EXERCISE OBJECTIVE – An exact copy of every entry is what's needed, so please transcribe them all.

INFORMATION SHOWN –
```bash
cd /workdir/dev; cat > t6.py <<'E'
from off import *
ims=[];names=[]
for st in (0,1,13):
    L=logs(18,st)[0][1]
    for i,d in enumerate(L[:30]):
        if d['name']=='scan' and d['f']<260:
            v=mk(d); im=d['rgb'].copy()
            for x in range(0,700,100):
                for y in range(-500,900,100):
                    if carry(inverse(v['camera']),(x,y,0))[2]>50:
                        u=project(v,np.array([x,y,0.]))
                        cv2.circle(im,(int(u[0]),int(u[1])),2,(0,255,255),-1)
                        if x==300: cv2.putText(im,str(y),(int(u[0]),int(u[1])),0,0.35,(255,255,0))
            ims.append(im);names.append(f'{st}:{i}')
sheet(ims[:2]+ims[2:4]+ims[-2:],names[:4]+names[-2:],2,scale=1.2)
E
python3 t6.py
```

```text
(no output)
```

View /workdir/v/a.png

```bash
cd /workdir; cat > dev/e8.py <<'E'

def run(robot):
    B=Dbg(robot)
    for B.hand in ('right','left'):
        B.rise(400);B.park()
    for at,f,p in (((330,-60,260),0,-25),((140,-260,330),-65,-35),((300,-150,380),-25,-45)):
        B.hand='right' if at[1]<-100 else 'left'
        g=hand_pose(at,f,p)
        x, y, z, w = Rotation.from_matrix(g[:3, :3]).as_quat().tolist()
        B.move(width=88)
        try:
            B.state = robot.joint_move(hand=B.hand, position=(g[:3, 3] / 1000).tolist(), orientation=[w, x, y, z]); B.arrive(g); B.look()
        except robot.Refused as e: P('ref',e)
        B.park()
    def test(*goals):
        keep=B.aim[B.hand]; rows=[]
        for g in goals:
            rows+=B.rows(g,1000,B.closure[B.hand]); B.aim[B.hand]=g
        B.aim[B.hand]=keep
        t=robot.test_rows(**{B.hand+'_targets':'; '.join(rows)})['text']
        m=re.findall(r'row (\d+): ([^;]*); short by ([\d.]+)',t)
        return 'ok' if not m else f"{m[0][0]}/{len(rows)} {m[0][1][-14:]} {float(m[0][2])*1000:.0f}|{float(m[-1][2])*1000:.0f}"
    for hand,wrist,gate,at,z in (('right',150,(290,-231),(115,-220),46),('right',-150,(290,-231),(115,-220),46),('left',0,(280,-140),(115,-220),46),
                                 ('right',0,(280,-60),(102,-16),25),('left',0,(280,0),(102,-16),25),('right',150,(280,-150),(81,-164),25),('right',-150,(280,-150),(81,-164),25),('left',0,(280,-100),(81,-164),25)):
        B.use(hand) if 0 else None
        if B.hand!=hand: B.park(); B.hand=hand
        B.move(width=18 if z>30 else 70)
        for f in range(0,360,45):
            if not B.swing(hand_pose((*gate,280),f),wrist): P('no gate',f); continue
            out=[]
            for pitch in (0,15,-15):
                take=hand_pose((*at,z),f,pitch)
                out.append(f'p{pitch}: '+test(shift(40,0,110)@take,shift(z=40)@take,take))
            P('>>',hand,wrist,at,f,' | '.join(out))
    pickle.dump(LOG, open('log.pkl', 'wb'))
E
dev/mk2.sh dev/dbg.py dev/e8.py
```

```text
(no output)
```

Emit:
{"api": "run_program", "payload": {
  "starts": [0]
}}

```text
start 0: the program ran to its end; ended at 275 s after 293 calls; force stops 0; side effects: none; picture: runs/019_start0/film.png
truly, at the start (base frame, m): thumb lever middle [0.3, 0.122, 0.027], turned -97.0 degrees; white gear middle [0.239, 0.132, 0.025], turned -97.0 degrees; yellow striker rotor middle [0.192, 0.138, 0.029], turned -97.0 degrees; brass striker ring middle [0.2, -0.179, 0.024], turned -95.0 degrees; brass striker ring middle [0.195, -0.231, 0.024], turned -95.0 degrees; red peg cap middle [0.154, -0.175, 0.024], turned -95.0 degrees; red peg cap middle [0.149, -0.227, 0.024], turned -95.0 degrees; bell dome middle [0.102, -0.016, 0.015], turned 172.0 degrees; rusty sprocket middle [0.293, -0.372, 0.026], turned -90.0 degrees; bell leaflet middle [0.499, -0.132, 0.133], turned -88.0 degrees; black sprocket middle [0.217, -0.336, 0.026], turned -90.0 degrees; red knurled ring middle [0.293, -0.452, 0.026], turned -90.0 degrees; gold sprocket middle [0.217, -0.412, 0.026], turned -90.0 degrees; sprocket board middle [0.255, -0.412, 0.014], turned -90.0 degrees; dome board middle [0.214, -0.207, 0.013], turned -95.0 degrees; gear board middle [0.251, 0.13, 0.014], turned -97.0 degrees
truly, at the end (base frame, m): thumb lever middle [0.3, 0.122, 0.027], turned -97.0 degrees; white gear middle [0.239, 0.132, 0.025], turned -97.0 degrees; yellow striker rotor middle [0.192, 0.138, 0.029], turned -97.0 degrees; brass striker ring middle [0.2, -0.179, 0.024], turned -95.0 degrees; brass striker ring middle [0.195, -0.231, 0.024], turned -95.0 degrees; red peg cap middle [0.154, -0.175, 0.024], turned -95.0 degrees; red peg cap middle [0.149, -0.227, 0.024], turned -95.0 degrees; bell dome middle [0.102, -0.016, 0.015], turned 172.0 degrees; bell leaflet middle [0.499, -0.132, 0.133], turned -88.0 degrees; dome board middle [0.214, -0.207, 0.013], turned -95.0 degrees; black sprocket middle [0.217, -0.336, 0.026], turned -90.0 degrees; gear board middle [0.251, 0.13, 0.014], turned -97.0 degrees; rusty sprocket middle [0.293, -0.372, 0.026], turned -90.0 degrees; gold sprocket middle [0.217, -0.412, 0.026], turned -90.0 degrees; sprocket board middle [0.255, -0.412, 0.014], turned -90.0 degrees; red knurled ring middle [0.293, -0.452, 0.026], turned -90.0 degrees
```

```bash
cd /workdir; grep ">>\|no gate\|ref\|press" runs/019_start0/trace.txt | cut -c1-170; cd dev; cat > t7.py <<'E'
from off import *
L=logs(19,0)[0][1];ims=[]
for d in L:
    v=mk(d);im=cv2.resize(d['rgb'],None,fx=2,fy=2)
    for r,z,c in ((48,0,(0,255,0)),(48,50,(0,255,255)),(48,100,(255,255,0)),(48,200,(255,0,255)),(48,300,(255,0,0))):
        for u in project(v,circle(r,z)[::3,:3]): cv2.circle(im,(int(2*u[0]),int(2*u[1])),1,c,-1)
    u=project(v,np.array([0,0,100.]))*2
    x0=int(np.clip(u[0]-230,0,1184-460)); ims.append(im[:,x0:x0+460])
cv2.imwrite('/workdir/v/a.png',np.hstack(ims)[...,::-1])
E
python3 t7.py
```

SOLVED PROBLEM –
```bash
cd /workdir/dev; cat > t6.py <<'E'
from off import *
ims=[];names=[]
for st in (0,1,13):
    L=logs(18,st)[0][1]
    for i,d in enumerate(L[:30]):
        if d['name']=='scan' and d['f']<260:
            v=mk(d); im=d['rgb'].copy()
            for x in range(0,700,100):
                for y in range(-500,900,100):
                    if carry(inverse(v['camera']),(x,y,0))[2]>50:
                        u=project(v,np.array([x,y,0.]))
                        cv2.circle(im,(int(u[0]),int(u[1])),2,(0,255,255),-1)
                        if x==300: cv2.putText(im,str(y),(int(u[0]),int(u[1])),0,0.35,(255,255,0))
            ims.append(im);names.append(f'{st}:{i}')
sheet(ims[:2]+ims[2:4]+ims[-2:],names[:4]+names[-2:],2,scale=1.2)
E
python3 t6.py
```

```text
(no output)
```

View /workdir/v/a.png

```bash
cd /workdir; cat > dev/e8.py <<'E'

def run(robot):
    B=Dbg(robot)
    for B.hand in ('right','left'):
        B.rise(400);B.park()
    for at,f,p in (((330,-60,260),0,-25),((140,-260,330),-65,-35),((300,-150,380),-25,-45)):
        B.hand='right' if at[1]<-100 else 'left'
        g=hand_pose(at,f,p)
        x, y, z, w = Rotation.from_matrix(g[:3, :3]).as_quat().tolist()
        B.move(width=88)
        try:
            B.state = robot.joint_move(hand=B.hand, position=(g[:3, 3] / 1000).tolist(), orientation=[w, x, y, z]); B.arrive(g); B.look()
        except robot.Refused as e: P('ref',e)
        B.park()
    def test(*goals):
        keep=B.aim[B.hand]; rows=[]
        for g in goals:
            rows+=B.rows(g,1000,B.closure[B.hand]); B.aim[B.hand]=g
        B.aim[B.hand]=keep
        t=robot.test_rows(**{B.hand+'_targets':'; '.join(rows)})['text']
        m=re.findall(r'row (\d+): ([^;]*); short by ([\d.]+)',t)
        return 'ok' if not m else f"{m[0][0]}/{len(rows)} {m[0][1][-14:]} {float(m[0][2])*1000:.0f}|{float(m[-1][2])*1000:.0f}"
    for hand,wrist,gate,at,z in (('right',150,(290,-231),(115,-220),46),('right',-150,(290,-231),(115,-220),46),('left',0,(280,-140),(115,-220),46),
                                 ('right',0,(280,-60),(102,-16),25),('left',0,(280,0),(102,-16),25),('right',150,(280,-150),(81,-164),25),('right',-150,(280,-150),(81,-164),25),('left',0,(280,-100),(81,-164),25)):
        B.use(hand) if 0 else None
        if B.hand!=hand: B.park(); B.hand=hand
        B.move(width=18 if z>30 else 70)
        for f in range(0,360,45):
            if not B.swing(hand_pose((*gate,280),f),wrist): P('no gate',f); continue
            out=[]
            for pitch in (0,15,-15):
                take=hand_pose((*at,z),f,pitch)
                out.append(f'p{pitch}: '+test(shift(40,0,110)@take,shift(z=40)@take,take))
            P('>>',hand,wrist,at,f,' | '.join(out))
    pickle.dump(LOG, open('log.pkl', 'wb'))
E
dev/mk2.sh dev/dbg.py dev/e8.py
```

```text
(no output)
```

Emit:
{"api": "run_program", "payload": {
  "starts": [0]
}}

```text
start 0: the program ran to its end; ended at 275 s after 293 calls; force stops 0; side effects: none; picture: runs/019_start0/film.png
truly, at the start (base frame, m): thumb lever middle [0.3, 0.122, 0.027], turned -97.0 degrees; white gear middle [0.239, 0.132, 0.025], turned -97.0 degrees; yellow striker rotor middle [0.192, 0.138, 0.029], turned -97.0 degrees; brass striker ring middle [0.2, -0.179, 0.024], turned -95.0 degrees; brass striker ring middle [0.195, -0.231, 0.024], turned -95.0 degrees; red peg cap middle [0.154, -0.175, 0.024], turned -95.0 degrees; red peg cap middle [0.149, -0.227, 0.024], turned -95.0 degrees; bell dome middle [0.102, -0.016, 0.015], turned 172.0 degrees; rusty sprocket middle [0.293, -0.372, 0.026], turned -90.0 degrees; bell leaflet middle [0.499, -0.132, 0.133], turned -88.0 degrees; black sprocket middle [0.217, -0.336, 0.026], turned -90.0 degrees; red knurled ring middle [0.293, -0.452, 0.026], turned -90.0 degrees; gold sprocket middle [0.217, -0.412, 0.026], turned -90.0 degrees; sprocket board middle [0.255, -0.412, 0.014], turned -90.0 degrees; dome board middle [0.214, -0.207, 0.013], turned -95.0 degrees; gear board middle [0.251, 0.13, 0.014], turned -97.0 degrees
truly, at the end (base frame, m): thumb lever middle [0.3, 0.122, 0.027], turned -97.0 degrees; white gear middle [0.239, 0.132, 0.025], turned -97.0 degrees; yellow striker rotor middle [0.192, 0.138, 0.029], turned -97.0 degrees; brass striker ring middle [0.2, -0.179, 0.024], turned -95.0 degrees; brass striker ring middle [0.195, -0.231, 0.024], turned -95.0 degrees; red peg cap middle [0.154, -0.175, 0.024], turned -95.0 degrees; red peg cap middle [0.149, -0.227, 0.024], turned -95.0 degrees; bell dome middle [0.102, -0.016, 0.015], turned 172.0 degrees; bell leaflet middle [0.499, -0.132, 0.133], turned -88.0 degrees; dome board middle [0.214, -0.207, 0.013], turned -95.0 degrees; black sprocket middle [0.217, -0.336, 0.026], turned -90.0 degrees; gear board middle [0.251, 0.13, 0.014], turned -97.0 degrees; rusty sprocket middle [0.293, -0.372, 0.026], turned -90.0 degrees; gold sprocket middle [0.217, -0.412, 0.026], turned -90.0 degrees; sprocket board middle [0.255, -0.412, 0.014], turned -90.0 degrees; red knurled ring middle [0.293, -0.452, 0.026], turned -90.0 degrees
```

```bash
cd /workdir; grep ">>\|no gate\|ref\|press" runs/019_start0/trace.txt | cut -c1-170; cd dev; cat > t7.py <<'E'
from off import *
L=logs(19,0)[0][1];ims=[]
for d in L:
    v=mk(d);im=cv2.resize(d['rgb'],None,fx=2,fy=2)
    for r,z,c in ((48,0,(0,255,0)),(48,50,(0,255,255)),(48,100,(255,255,0)),(48,200,(255,0,255)),(48,300,(255,0,0))):
        for u in project(v,circle(r,z)[::3,:3]): cv2.circle(im,(int(2*u[0]),int(2*u[1])),1,c,-1)
    u=project(v,np.array([0,0,100.]))*2
    x0=int(np.clip(u[0]-230,0,1184-460)); ims.append(im[:,x0:x0+460])
cv2.imwrite('/workdir/v/a.png',np.hstack(ims)[...,::-1])
E
python3 t7.py
```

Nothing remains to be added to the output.